Analysis of seven nonsteroidal anti-inflammatory drugs in pharmaceuticals and sulindac and its two metabolites in plasma by capillary electrophoresis

• Main Authors: Yen-Ling Chen, 陳彥伶
• Other Authors: Shou-Mei Wu
• Format: Others
• Language: zh-TW
• Published: 2005
• Online Access: http://ndltd.ncl.edu.tw/handle/27106594539865385391

碩士 === 高雄醫學大學 === 藥學研究所碩士班 === 93 === This study describes the methods established by capillary electrophoresis for analyzing nonsteroidal anti-inflammatory drugs in pharmaceuticals and sulindac and its two metabolites in plasma. A simple capillary zone electrophoresis (CZE) method has been developed for analyzing seven nonsteroidal anti-inflammatory drugs (NSAIDs) including sulindac (SU), ketoprofen (KE), indomethacin (IN), piroxicam (PI), nimesulide (NI), ibuprofen (IB), and naproxen (NA). The separation was run using borate buffer (60 mM, pH 8.5) containing 13 % (v/v) methanol at 20 kV, and detected at 200 nm. Several parameters were studied, such as concentration and pH of borate buffer, methanol percentage, and separation voltage. In method validation, calibration plots were linear over the range 40.0 ~ 500.0 μM. In intra-day and inter-day analysis, relative standard deviations (RSD) and relative errors (RE) were all less than 5%. The limits of detection were 10.0 μM for SU, IN, PI, and 20.0 μM for KE, NI, IB, NA (S/N= 3, sampling 6 s by pressure, 50 mbar). All recoveries were greater than 95%. This method was applied for quality control of six NSAIDs in pharmaceuticals using NI as internal standard (IS). The assay results were within the labeled amounts required by USP 25. Field-amplified sample stacking with EOF suppressant was used to determine sulindac (SU) and its two active metabolites, sulindac sulfide (SI) and sulindac sulfone (SO), in plasma. Separation was performed using phosphate buffer (40 mM, pH 5.5) containing 2, 6-di-O-methyl-β-CD (2.25 mM) and HEC (0.005 % (w/v)) as an EOF suppressant.
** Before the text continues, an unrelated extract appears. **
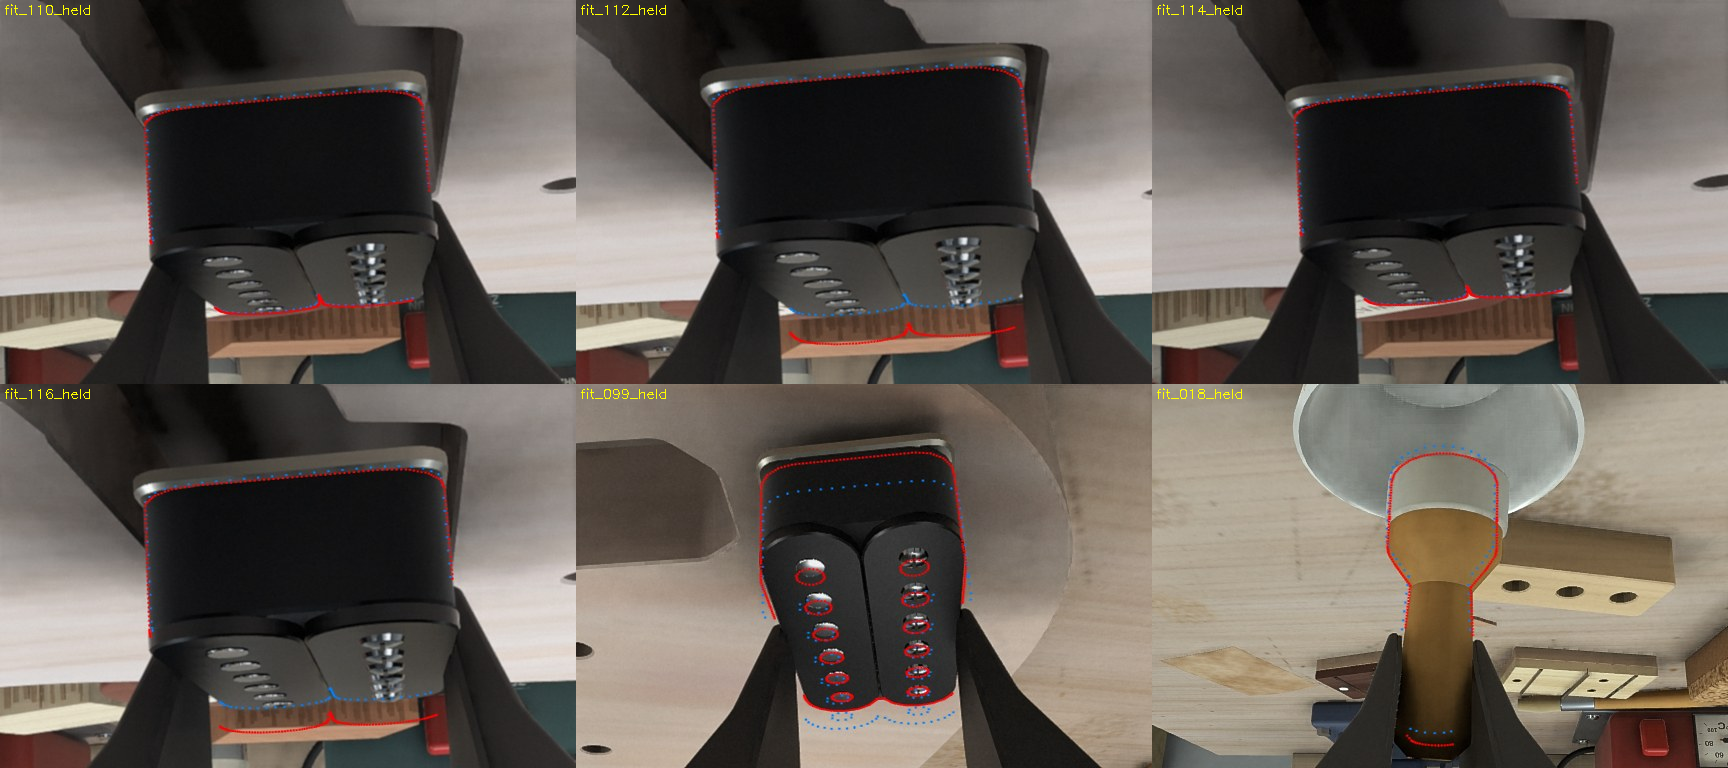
The separation was set at -30 kV and 200 nm. The analytes were successfully extracted by toluene. In method validation, calibration plots were linear over the range 0.3 ~ 30.0 μM. In intra-day and inter-day analysis, relative standard deviations (RSD) and relative errors (RE) were all less than 9 %. The limits of detection were 0.1 μM for SU, SO and 0.3 μM for SI (S/N =4, sampling 99.9 s by electric–driven injection, -10 kV). All relative recoveries and absolute recoveries were greater than 94 % and 52 %, respectively. This method was feasible for determining SU and its metabolites in plasma. One female volunteer (27 yr, 42 kg) was orally administrated one SU tablet (Clinoril®, 200 mg) and drawn blood samples after 3 hours. After pretreatment and analysis, the plasma levels of SU, SI and SO were 11.8 μM, 3.2 μM, 3.1 μM, respectively.